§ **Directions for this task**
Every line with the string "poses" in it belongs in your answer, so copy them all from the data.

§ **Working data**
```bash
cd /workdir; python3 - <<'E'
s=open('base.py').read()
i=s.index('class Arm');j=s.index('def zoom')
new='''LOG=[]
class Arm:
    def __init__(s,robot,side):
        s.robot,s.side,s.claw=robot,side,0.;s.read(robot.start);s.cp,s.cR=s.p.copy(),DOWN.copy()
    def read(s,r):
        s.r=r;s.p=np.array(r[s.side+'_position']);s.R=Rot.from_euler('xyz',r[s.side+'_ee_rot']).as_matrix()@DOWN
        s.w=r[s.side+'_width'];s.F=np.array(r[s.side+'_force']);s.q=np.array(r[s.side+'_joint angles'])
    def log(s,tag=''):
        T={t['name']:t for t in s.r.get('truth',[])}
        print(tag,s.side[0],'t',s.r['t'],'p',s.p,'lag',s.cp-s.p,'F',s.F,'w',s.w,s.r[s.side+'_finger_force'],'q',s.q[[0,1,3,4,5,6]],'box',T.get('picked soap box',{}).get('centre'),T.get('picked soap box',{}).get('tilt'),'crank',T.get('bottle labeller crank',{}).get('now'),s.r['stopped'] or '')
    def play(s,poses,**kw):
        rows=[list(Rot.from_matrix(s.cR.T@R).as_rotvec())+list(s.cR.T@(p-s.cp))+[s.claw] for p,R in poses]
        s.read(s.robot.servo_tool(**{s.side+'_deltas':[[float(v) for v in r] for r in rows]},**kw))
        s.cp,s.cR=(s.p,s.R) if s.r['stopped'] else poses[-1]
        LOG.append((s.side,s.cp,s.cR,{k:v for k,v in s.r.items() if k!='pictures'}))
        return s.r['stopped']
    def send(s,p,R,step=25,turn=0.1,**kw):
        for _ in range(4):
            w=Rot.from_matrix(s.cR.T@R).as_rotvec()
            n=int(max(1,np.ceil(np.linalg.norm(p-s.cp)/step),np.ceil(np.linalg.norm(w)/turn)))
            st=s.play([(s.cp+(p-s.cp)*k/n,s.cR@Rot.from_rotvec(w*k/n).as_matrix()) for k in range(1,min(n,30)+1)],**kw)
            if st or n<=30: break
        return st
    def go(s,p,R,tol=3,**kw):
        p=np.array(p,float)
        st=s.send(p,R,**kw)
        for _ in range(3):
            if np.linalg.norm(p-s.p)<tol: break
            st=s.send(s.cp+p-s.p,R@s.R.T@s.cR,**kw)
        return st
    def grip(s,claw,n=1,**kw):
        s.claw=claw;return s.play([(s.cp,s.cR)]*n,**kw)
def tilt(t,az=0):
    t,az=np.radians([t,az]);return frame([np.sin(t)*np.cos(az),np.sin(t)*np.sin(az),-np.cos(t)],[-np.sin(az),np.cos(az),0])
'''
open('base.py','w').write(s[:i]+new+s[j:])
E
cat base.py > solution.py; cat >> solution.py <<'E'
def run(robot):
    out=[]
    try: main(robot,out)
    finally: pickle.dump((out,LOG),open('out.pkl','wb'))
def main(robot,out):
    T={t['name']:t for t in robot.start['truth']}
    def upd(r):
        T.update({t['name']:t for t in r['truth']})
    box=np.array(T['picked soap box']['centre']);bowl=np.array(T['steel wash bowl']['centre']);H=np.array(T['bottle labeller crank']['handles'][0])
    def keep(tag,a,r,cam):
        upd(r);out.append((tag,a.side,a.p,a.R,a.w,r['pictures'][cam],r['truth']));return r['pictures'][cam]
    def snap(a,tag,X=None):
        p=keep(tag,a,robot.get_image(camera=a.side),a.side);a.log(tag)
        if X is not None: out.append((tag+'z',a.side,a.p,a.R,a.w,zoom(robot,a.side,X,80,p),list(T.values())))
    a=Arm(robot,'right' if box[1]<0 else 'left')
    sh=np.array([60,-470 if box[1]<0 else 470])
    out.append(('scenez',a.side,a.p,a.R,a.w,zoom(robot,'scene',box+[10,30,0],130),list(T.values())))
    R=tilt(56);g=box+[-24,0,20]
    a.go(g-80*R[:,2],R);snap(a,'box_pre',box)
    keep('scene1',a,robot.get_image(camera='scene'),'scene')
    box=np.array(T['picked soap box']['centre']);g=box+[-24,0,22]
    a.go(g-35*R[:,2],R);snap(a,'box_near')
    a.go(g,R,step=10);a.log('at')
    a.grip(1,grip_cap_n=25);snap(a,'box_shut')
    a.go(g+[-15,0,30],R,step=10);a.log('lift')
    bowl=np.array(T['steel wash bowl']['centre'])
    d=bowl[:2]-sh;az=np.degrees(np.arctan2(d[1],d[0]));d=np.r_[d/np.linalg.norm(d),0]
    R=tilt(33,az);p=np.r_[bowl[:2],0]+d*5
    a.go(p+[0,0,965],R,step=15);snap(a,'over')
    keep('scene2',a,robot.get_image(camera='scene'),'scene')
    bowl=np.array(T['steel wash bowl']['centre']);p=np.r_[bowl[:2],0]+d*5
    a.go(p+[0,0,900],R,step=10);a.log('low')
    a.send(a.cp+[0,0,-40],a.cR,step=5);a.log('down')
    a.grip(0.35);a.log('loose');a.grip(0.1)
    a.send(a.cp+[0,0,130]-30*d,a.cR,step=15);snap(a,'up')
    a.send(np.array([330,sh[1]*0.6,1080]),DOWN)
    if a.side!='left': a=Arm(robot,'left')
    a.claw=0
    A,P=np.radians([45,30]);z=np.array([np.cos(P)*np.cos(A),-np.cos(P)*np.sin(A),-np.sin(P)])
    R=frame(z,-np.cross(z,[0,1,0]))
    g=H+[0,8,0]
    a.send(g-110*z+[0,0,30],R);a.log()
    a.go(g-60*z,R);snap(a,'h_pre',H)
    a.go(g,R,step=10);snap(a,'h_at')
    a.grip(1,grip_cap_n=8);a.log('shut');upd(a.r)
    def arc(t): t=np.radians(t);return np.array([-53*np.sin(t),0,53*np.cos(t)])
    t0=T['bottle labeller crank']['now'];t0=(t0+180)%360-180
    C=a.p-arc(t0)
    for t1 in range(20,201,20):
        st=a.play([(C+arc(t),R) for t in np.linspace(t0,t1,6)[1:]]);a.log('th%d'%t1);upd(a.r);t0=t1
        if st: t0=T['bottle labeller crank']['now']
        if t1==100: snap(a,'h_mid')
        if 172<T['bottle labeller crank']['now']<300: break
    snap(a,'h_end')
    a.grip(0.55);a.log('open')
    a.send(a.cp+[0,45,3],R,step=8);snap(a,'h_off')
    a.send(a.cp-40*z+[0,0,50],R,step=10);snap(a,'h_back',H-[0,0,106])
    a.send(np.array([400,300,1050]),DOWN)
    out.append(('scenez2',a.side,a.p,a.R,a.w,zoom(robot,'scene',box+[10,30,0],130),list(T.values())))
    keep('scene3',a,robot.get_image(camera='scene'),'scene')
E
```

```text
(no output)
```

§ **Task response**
    def play(s,poses,**kw):
        rows=[list(Rot.from_matrix(s.cR.T@R).as_rotvec())+list(s.cR.T@(p-s.cp))+[s.claw] for p,R in poses]
        s.cp,s.cR=(s.p,s.R) if s.r['stopped'] else poses[-1]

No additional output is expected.